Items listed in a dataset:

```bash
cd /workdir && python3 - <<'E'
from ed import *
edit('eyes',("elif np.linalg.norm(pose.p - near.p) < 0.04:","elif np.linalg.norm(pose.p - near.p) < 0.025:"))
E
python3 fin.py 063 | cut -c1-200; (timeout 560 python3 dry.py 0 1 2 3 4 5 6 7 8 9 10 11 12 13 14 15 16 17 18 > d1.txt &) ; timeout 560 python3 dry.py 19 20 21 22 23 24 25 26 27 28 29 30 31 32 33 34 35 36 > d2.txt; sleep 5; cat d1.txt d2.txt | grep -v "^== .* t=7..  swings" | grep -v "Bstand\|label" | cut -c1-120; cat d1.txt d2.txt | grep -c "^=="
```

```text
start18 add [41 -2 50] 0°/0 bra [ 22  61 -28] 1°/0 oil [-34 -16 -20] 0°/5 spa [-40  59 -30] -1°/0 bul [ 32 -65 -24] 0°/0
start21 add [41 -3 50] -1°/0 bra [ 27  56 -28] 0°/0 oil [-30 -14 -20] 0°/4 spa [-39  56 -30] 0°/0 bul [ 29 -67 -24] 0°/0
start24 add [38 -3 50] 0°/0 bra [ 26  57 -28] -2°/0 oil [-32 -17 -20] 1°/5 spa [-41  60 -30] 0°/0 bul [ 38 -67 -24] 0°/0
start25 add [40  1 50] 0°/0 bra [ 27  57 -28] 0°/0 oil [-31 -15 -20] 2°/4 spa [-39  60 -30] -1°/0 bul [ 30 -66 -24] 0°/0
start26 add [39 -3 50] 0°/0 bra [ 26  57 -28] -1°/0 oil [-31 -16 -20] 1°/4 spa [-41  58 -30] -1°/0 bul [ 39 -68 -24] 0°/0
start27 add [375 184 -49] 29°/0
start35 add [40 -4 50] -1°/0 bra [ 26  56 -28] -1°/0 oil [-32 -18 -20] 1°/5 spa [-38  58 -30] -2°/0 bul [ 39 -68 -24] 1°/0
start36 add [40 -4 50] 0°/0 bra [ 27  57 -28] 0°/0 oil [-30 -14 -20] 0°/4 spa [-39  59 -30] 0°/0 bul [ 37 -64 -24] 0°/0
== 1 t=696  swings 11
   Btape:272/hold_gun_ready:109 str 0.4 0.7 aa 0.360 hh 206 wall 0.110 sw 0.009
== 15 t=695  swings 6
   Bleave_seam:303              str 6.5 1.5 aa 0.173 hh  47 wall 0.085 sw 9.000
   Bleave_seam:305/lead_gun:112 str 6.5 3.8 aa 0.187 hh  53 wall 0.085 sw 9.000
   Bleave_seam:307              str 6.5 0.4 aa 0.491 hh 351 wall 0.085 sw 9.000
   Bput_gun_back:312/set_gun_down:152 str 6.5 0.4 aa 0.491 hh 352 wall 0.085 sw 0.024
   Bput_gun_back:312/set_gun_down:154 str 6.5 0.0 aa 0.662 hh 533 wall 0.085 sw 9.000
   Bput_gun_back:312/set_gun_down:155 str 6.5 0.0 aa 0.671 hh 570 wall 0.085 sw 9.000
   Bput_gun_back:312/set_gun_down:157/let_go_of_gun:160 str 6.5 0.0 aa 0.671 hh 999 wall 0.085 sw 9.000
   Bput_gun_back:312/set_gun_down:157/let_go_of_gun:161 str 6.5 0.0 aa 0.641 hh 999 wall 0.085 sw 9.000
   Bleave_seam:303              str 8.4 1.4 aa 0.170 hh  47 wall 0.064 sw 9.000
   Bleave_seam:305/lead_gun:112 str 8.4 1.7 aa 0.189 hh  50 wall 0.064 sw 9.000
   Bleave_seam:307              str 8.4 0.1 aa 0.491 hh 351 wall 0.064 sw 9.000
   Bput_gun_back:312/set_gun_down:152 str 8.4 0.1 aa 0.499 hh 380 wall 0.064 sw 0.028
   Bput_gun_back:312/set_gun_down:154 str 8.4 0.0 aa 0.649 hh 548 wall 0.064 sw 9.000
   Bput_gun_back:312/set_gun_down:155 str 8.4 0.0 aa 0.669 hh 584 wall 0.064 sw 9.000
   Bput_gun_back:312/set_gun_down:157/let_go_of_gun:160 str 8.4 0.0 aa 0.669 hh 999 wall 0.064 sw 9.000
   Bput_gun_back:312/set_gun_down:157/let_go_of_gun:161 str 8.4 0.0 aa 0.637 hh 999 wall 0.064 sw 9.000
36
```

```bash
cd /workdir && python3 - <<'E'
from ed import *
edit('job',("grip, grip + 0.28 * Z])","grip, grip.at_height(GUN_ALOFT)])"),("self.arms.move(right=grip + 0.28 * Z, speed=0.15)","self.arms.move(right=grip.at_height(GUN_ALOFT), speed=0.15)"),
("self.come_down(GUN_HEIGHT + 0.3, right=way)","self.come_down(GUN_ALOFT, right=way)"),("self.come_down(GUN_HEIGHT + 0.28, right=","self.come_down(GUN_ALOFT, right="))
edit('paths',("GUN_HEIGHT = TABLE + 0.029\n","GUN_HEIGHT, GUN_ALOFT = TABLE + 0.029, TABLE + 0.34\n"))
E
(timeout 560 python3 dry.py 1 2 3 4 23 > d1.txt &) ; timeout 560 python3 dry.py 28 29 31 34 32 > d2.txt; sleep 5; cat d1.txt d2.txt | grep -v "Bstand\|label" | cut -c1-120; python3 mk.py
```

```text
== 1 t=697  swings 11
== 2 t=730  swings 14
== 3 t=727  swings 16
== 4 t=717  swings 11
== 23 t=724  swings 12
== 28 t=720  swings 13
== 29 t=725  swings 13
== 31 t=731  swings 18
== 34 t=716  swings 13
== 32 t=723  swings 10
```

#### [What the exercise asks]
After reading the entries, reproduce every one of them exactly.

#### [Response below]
```bash
cd /workdir && python3 - <<'E'
from ed import *
edit('eyes',("elif np.linalg.norm(pose.p - near.p) < 0.04:","elif np.linalg.norm(pose.p - near.p) < 0.025:"))
E
python3 fin.py 063 | cut -c1-200; (timeout 560 python3 dry.py 0 1 2 3 4 5 6 7 8 9 10 11 12 13 14 15 16 17 18 > d1.txt &) ; timeout 560 python3 dry.py 19 20 21 22 23 24 25 26 27 28 29 30 31 32 33 34 35 36 > d2.txt; sleep 5; cat d1.txt d2.txt | grep -v "^== .* t=7..  swings" | grep -v "Bstand\|label" | cut -c1-120; cat d1.txt d2.txt | grep -c "^=="
```

```text
start18 add [41 -2 50] 0°/0 bra [ 22  61 -28] 1°/0 oil [-34 -16 -20] 0°/5 spa [-40  59 -30] -1°/0 bul [ 32 -65 -24] 0°/0
start21 add [41 -3 50] -1°/0 bra [ 27  56 -28] 0°/0 oil [-30 -14 -20] 0°/4 spa [-39  56 -30] 0°/0 bul [ 29 -67 -24] 0°/0
start24 add [38 -3 50] 0°/0 bra [ 26  57 -28] -2°/0 oil [-32 -17 -20] 1°/5 spa [-41  60 -30] 0°/0 bul [ 38 -67 -24] 0°/0
start25 add [40  1 50] 0°/0 bra [ 27  57 -28] 0°/0 oil [-31 -15 -20] 2°/4 spa [-39  60 -30] -1°/0 bul [ 30 -66 -24] 0°/0
start26 add [39 -3 50] 0°/0 bra [ 26  57 -28] -1°/0 oil [-31 -16 -20] 1°/4 spa [-41  58 -30] -1°/0 bul [ 39 -68 -24] 0°/0
start27 add [375 184 -49] 29°/0
start35 add [40 -4 50] -1°/0 bra [ 26  56 -28] -1°/0 oil [-32 -18 -20] 1°/5 spa [-38  58 -30] -2°/0 bul [ 39 -68 -24] 1°/0
start36 add [40 -4 50] 0°/0 bra [ 27  57 -28] 0°/0 oil [-30 -14 -20] 0°/4 spa [-39  59 -30] 0°/0 bul [ 37 -64 -24] 0°/0
== 1 t=696  swings 11
   Btape:272/hold_gun_ready:109 str 0.4 0.7 aa 0.360 hh 206 wall 0.110 sw 0.009
== 15 t=695  swings 6
   Bleave_seam:303              str 6.5 1.5 aa 0.173 hh  47 wall 0.085 sw 9.000
   Bleave_seam:305/lead_gun:112 str 6.5 3.8 aa 0.187 hh  53 wall 0.085 sw 9.000
   Bleave_seam:307              str 6.5 0.4 aa 0.491 hh 351 wall 0.085 sw 9.000
   Bput_gun_back:312/set_gun_down:152 str 6.5 0.4 aa 0.491 hh 352 wall 0.085 sw 0.024
   Bput_gun_back:312/set_gun_down:154 str 6.5 0.0 aa 0.662 hh 533 wall 0.085 sw 9.000
   Bput_gun_back:312/set_gun_down:155 str 6.5 0.0 aa 0.671 hh 570 wall 0.085 sw 9.000
   Bput_gun_back:312/set_gun_down:157/let_go_of_gun:160 str 6.5 0.0 aa 0.671 hh 999 wall 0.085 sw 9.000
   Bput_gun_back:312/set_gun_down:157/let_go_of_gun:161 str 6.5 0.0 aa 0.641 hh 999 wall 0.085 sw 9.000
   Bleave_seam:303              str 8.4 1.4 aa 0.170 hh  47 wall 0.064 sw 9.000
   Bleave_seam:305/lead_gun:112 str 8.4 1.7 aa 0.189 hh  50 wall 0.064 sw 9.000
   Bleave_seam:307              str 8.4 0.1 aa 0.491 hh 351 wall 0.064 sw 9.000
   Bput_gun_back:312/set_gun_down:152 str 8.4 0.1 aa 0.499 hh 380 wall 0.064 sw 0.028
   Bput_gun_back:312/set_gun_down:154 str 8.4 0.0 aa 0.649 hh 548 wall 0.064 sw 9.000
   Bput_gun_back:312/set_gun_down:155 str 8.4 0.0 aa 0.669 hh 584 wall 0.064 sw 9.000
   Bput_gun_back:312/set_gun_down:157/let_go_of_gun:160 str 8.4 0.0 aa 0.669 hh 999 wall 0.064 sw 9.000
   Bput_gun_back:312/set_gun_down:157/let_go_of_gun:161 str 8.4 0.0 aa 0.637 hh 999 wall 0.064 sw 9.000
36
```

```bash
cd /workdir && python3 - <<'E'
from ed import *
edit('job',("grip, grip + 0.28 * Z])","grip, grip.at_height(GUN_ALOFT)])"),("self.arms.move(right=grip + 0.28 * Z, speed=0.15)","self.arms.move(right=grip.at_height(GUN_ALOFT), speed=0.15)"),
("self.come_down(GUN_HEIGHT + 0.3, right=way)","self.come_down(GUN_ALOFT, right=way)"),("self.come_down(GUN_HEIGHT + 0.28, right=","self.come_down(GUN_ALOFT, right="))
edit('paths',("GUN_HEIGHT = TABLE + 0.029\n","GUN_HEIGHT, GUN_ALOFT = TABLE + 0.029, TABLE + 0.34\n"))
E
(timeout 560 python3 dry.py 1 2 3 4 23 > d1.txt &) ; timeout 560 python3 dry.py 28 29 31 34 32 > d2.txt; sleep 5; cat d1.txt d2.txt | grep -v "Bstand\|label" | cut -c1-120; python3 mk.py
```

```text
== 1 t=697  swings 11
== 2 t=730  swings 14
== 3 t=727  swings 16
== 4 t=717  swings 11
== 23 t=724  swings 12
== 28 t=720  swings 13
== 29 t=725  swings 13
== 31 t=731  swings 18
== 34 t=716  swings 13
== 32 t=723  swings 10
```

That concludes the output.